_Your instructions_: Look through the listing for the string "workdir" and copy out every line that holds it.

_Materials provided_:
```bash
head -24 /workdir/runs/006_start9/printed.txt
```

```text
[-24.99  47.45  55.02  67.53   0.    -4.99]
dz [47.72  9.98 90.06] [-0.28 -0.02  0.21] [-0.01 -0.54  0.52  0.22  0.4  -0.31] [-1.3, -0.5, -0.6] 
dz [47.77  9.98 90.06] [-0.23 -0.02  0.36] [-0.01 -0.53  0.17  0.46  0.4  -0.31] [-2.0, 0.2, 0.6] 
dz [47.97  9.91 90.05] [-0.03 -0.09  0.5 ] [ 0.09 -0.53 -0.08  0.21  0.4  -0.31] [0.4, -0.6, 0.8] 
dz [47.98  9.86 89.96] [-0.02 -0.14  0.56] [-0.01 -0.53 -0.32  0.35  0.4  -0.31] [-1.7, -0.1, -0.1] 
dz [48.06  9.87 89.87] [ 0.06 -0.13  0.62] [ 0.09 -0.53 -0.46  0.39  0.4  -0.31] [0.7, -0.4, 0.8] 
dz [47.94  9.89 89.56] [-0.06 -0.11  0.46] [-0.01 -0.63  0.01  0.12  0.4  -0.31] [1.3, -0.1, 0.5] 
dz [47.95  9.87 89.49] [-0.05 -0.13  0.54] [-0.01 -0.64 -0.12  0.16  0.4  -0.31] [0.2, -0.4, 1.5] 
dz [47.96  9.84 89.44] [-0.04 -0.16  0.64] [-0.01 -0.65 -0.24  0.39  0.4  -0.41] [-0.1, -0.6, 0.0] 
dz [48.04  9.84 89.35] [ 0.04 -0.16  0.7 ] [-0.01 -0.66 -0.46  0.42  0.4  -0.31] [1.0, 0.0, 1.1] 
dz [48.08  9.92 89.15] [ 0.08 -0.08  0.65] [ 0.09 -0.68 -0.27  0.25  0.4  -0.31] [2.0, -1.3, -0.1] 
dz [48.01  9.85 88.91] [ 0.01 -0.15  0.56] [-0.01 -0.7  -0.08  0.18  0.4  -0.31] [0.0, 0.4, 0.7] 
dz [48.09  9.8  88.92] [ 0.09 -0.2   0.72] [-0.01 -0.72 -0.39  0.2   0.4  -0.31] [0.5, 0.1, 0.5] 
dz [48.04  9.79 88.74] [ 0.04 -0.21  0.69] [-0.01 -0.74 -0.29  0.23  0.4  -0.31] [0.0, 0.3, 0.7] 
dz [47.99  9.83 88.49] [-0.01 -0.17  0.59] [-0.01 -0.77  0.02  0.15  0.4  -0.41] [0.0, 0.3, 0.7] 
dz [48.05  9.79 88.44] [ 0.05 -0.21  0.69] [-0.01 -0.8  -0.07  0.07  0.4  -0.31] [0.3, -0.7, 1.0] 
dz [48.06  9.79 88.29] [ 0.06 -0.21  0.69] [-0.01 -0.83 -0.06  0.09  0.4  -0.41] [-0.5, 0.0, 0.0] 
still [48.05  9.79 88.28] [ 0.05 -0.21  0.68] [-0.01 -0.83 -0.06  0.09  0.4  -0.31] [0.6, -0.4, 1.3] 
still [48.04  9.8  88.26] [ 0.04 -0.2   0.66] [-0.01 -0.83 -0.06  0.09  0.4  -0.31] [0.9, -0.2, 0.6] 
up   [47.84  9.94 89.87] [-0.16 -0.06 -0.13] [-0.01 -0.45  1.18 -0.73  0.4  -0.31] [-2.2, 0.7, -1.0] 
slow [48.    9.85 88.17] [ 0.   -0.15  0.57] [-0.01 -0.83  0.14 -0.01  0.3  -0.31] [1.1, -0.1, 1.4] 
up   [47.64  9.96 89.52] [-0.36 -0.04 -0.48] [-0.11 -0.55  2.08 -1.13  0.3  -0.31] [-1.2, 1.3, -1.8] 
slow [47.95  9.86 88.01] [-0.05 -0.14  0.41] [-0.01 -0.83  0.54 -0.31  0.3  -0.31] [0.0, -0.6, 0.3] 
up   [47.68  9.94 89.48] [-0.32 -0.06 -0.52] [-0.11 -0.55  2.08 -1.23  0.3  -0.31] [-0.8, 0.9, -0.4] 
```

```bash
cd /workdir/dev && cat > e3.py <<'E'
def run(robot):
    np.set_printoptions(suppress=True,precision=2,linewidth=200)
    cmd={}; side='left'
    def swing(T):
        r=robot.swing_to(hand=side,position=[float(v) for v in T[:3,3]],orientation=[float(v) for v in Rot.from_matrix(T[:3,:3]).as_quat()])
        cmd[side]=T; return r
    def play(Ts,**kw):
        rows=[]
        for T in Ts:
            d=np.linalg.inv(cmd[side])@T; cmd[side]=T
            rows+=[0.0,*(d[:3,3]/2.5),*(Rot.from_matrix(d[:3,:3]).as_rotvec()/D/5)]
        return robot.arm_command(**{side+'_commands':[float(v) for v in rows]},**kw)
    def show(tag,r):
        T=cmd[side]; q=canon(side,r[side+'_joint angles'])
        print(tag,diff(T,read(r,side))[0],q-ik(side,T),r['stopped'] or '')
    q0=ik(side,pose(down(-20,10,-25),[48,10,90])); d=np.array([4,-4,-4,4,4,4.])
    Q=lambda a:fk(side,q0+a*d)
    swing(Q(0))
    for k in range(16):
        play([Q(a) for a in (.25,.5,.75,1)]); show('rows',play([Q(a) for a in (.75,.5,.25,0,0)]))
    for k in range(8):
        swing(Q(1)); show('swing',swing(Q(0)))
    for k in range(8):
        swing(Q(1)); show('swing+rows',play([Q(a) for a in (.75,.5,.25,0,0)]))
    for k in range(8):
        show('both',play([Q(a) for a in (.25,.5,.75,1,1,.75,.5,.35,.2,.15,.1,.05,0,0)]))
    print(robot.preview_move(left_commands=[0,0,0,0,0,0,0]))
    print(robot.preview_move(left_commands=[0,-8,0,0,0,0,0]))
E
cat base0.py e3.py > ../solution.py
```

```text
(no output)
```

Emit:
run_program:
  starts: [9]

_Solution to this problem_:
head -24 /workdir/runs/006_start9/printed.txt
cd /workdir/dev && cat > e3.py <<'E'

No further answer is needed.